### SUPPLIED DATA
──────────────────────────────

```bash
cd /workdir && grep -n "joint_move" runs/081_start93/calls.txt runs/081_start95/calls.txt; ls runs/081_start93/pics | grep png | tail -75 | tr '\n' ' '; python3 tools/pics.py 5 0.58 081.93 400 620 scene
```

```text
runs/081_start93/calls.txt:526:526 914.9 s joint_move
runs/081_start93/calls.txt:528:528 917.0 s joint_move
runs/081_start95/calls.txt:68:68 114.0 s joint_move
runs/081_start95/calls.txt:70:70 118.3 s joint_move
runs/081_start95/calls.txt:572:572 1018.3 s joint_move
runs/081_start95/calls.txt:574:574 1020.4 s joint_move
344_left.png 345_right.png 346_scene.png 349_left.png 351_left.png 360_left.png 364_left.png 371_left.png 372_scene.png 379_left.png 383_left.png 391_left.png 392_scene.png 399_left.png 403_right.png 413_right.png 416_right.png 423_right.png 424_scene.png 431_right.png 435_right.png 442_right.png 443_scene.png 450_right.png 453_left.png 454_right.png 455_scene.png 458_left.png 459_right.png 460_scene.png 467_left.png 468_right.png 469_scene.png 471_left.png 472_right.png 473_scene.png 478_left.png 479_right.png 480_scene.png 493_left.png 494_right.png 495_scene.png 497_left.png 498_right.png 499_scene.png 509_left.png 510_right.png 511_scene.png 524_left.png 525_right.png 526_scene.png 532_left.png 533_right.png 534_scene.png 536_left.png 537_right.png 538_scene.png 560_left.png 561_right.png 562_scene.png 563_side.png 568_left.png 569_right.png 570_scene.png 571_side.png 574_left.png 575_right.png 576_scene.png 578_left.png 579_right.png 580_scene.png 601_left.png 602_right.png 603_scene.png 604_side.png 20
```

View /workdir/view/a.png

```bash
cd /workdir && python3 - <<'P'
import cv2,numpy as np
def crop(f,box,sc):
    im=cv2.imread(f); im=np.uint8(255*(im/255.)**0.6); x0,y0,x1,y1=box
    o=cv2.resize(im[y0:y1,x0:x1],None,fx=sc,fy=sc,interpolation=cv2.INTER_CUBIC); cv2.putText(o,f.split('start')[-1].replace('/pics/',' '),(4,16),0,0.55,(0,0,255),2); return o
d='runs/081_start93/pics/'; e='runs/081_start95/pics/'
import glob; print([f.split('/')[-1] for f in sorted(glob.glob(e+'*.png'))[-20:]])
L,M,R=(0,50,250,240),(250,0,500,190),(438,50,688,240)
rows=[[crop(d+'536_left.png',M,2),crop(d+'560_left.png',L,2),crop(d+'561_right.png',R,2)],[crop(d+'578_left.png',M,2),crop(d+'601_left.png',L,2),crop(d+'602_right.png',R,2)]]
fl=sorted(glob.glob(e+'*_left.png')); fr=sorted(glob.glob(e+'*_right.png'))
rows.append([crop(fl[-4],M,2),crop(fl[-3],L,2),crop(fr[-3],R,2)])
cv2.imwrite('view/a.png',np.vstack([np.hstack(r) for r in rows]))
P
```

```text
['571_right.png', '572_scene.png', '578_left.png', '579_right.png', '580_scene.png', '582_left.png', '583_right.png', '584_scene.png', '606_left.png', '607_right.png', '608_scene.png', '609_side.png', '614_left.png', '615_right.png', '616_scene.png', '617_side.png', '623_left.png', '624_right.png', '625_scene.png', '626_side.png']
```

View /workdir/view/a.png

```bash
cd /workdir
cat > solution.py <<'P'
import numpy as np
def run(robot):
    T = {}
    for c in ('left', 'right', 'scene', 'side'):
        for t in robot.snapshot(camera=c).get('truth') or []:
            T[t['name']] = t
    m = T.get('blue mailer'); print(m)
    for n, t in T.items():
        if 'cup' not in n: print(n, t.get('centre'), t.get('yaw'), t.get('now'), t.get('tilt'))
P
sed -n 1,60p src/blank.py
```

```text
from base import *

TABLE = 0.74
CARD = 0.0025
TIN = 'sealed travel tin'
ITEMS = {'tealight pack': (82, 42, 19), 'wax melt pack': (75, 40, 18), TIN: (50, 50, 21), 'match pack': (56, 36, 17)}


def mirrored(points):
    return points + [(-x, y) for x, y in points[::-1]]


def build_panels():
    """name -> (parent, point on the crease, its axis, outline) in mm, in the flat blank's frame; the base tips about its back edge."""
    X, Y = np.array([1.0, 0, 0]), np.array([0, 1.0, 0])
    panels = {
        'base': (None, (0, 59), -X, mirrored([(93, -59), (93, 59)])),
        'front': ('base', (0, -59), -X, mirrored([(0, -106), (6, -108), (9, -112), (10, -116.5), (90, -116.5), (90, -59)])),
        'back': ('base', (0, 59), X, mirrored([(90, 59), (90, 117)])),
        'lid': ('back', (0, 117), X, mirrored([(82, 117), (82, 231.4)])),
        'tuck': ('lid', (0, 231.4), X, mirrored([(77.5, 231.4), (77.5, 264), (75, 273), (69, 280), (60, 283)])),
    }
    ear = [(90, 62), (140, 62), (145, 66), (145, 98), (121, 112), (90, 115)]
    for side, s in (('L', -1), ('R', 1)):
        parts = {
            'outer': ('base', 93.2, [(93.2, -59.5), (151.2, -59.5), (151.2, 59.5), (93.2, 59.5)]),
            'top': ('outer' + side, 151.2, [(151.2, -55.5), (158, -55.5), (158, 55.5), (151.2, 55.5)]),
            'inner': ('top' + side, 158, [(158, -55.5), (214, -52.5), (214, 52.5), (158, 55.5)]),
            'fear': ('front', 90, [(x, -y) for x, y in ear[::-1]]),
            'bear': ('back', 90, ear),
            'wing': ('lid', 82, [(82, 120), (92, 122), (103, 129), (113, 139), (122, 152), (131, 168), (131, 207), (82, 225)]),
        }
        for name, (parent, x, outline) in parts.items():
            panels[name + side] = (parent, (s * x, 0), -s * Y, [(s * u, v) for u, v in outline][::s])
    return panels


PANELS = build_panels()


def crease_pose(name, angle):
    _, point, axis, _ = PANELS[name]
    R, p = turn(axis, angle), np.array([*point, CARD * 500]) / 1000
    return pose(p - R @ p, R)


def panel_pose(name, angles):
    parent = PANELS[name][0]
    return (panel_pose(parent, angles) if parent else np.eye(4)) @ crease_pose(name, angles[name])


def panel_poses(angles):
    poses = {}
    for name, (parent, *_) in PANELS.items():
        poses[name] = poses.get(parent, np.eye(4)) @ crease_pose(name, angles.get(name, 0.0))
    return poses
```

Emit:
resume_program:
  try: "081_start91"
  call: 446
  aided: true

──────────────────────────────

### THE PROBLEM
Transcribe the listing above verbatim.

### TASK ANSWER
```bash
cd /workdir && grep -n "joint_move" runs/081_start93/calls.txt runs/081_start95/calls.txt; ls runs/081_start93/pics | grep png | tail -75 | tr '\n' ' '; python3 tools/pics.py 5 0.58 081.93 400 620 scene
```

```text
runs/081_start93/calls.txt:526:526 914.9 s joint_move
runs/081_start93/calls.txt:528:528 917.0 s joint_move
runs/081_start95/calls.txt:68:68 114.0 s joint_move
runs/081_start95/calls.txt:70:70 118.3 s joint_move
runs/081_start95/calls.txt:572:572 1018.3 s joint_move
runs/081_start95/calls.txt:574:574 1020.4 s joint_move
344_left.png 345_right.png 346_scene.png 349_left.png 351_left.png 360_left.png 364_left.png 371_left.png 372_scene.png 379_left.png 383_left.png 391_left.png 392_scene.png 399_left.png 403_right.png 413_right.png 416_right.png 423_right.png 424_scene.png 431_right.png 435_right.png 442_right.png 443_scene.png 450_right.png 453_left.png 454_right.png 455_scene.png 458_left.png 459_right.png 460_scene.png 467_left.png 468_right.png 469_scene.png 471_left.png 472_right.png 473_scene.png 478_left.png 479_right.png 480_scene.png 493_left.png 494_right.png 495_scene.png 497_left.png 498_right.png 499_scene.png 509_left.png 510_right.png 511_scene.png 524_left.png 525_right.png 526_scene.png 532_left.png 533_right.png 534_scene.png 536_left.png 537_right.png 538_scene.png 560_left.png 561_right.png 562_scene.png 563_side.png 568_left.png 569_right.png 570_scene.png 571_side.png 574_left.png 575_right.png 576_scene.png 578_left.png 579_right.png 580_scene.png 601_left.png 602_right.png 603_scene.png 604_side.png 20
```

View /workdir/view/a.png

```bash
cd /workdir && python3 - <<'P'
import cv2,numpy as np
def crop(f,box,sc):
    im=cv2.imread(f); im=np.uint8(255*(im/255.)**0.6); x0,y0,x1,y1=box
    o=cv2.resize(im[y0:y1,x0:x1],None,fx=sc,fy=sc,interpolation=cv2.INTER_CUBIC); cv2.putText(o,f.split('start')[-1].replace('/pics/',' '),(4,16),0,0.55,(0,0,255),2); return o
d='runs/081_start93/pics/'; e='runs/081_start95/pics/'
import glob; print([f.split('/')[-1] for f in sorted(glob.glob(e+'*.png'))[-20:]])
L,M,R=(0,50,250,240),(250,0,500,190),(438,50,688,240)
rows=[[crop(d+'536_left.png',M,2),crop(d+'560_left.png',L,2),crop(d+'561_right.png',R,2)],[crop(d+'578_left.png',M,2),crop(d+'601_left.png',L,2),crop(d+'602_right.png',R,2)]]
fl=sorted(glob.glob(e+'*_left.png')); fr=sorted(glob.glob(e+'*_right.png'))
rows.append([crop(fl[-4],M,2),crop(fl[-3],L,2),crop(fr[-3],R,2)])
cv2.imwrite('view/a.png',np.vstack([np.hstack(r) for r in rows]))
P
```

```text
['571_right.png', '572_scene.png', '578_left.png', '579_right.png', '580_scene.png', '582_left.png', '583_right.png', '584_scene.png', '606_left.png', '607_right.png', '608_scene.png', '609_side.png', '614_left.png', '615_right.png', '616_scene.png', '617_side.png', '623_left.png', '624_right.png', '625_scene.png', '626_side.png']
```

View /workdir/view/a.png

```bash
cd /workdir
cat > solution.py <<'P'
import numpy as np
def run(robot):
    T = {}
    for c in ('left', 'right', 'scene', 'side'):
        for t in robot.snapshot(camera=c).get('truth') or []:
            T[t['name']] = t
    m = T.get('blue mailer'); print(m)
    for n, t in T.items():
        if 'cup' not in n: print(n, t.get('centre'), t.get('yaw'), t.get('now'), t.get('tilt'))
P
sed -n 1,60p src/blank.py
```

```text
from base import *

TABLE = 0.74
CARD = 0.0025
TIN = 'sealed travel tin'
ITEMS = {'tealight pack': (82, 42, 19), 'wax melt pack': (75, 40, 18), TIN: (50, 50, 21), 'match pack': (56, 36, 17)}


def mirrored(points):
    return points + [(-x, y) for x, y in points[::-1]]


def build_panels():
    """name -> (parent, point on the crease, its axis, outline) in mm, in the flat blank's frame; the base tips about its back edge."""
    X, Y = np.array([1.0, 0, 0]), np.array([0, 1.0, 0])
    panels = {
        'base': (None, (0, 59), -X, mirrored([(93, -59), (93, 59)])),
        'front': ('base', (0, -59), -X, mirrored([(0, -106), (6, -108), (9, -112), (10, -116.5), (90, -116.5), (90, -59)])),
        'back': ('base', (0, 59), X, mirrored([(90, 59), (90, 117)])),
        'lid': ('back', (0, 117), X, mirrored([(82, 117), (82, 231.4)])),
        'tuck': ('lid', (0, 231.4), X, mirrored([(77.5, 231.4), (77.5, 264), (75, 273), (69, 280), (60, 283)])),
    }
    ear = [(90, 62), (140, 62), (145, 66), (145, 98), (121, 112), (90, 115)]
    for side, s in (('L', -1), ('R', 1)):
        parts = {
            'outer': ('base', 93.2, [(93.2, -59.5), (151.2, -59.5), (151.2, 59.5), (93.2, 59.5)]),
            'top': ('outer' + side, 151.2, [(151.2, -55.5), (158, -55.5), (158, 55.5), (151.2, 55.5)]),
            'inner': ('top' + side, 158, [(158, -55.5), (214, -52.5), (214, 52.5), (158, 55.5)]),
            'fear': ('front', 90, [(x, -y) for x, y in ear[::-1]]),
            'bear': ('back', 90, ear),
            'wing': ('lid', 82, [(82, 120), (92, 122), (103, 129), (113, 139), (122, 152), (131, 168), (131, 207), (82, 225)]),
        }
        for name, (parent, x, outline) in parts.items():
            panels[name + side] = (parent, (s * x, 0), -s * Y, [(s * u, v) for u, v in outline][::s])
    return panels


PANELS = build_panels()


def crease_pose(name, angle):
    _, point, axis, _ = PANELS[name]
    R, p = turn(axis, angle), np.array([*point, CARD * 500]) / 1000
    return pose(p - R @ p, R)


def panel_pose(name, angles):
    parent = PANELS[name][0]
    return (panel_pose(parent, angles) if parent else np.eye(4)) @ crease_pose(name, angles[name])


def panel_poses(angles):
    poses = {}
    for name, (parent, *_) in PANELS.items():
        poses[name] = poses.get(parent, np.eye(4)) @ crease_pose(name, angles.get(name, 0.0))
    return poses
```

Emit:
resume_program:
  try: "081_start91"
  call: 446
  aided: true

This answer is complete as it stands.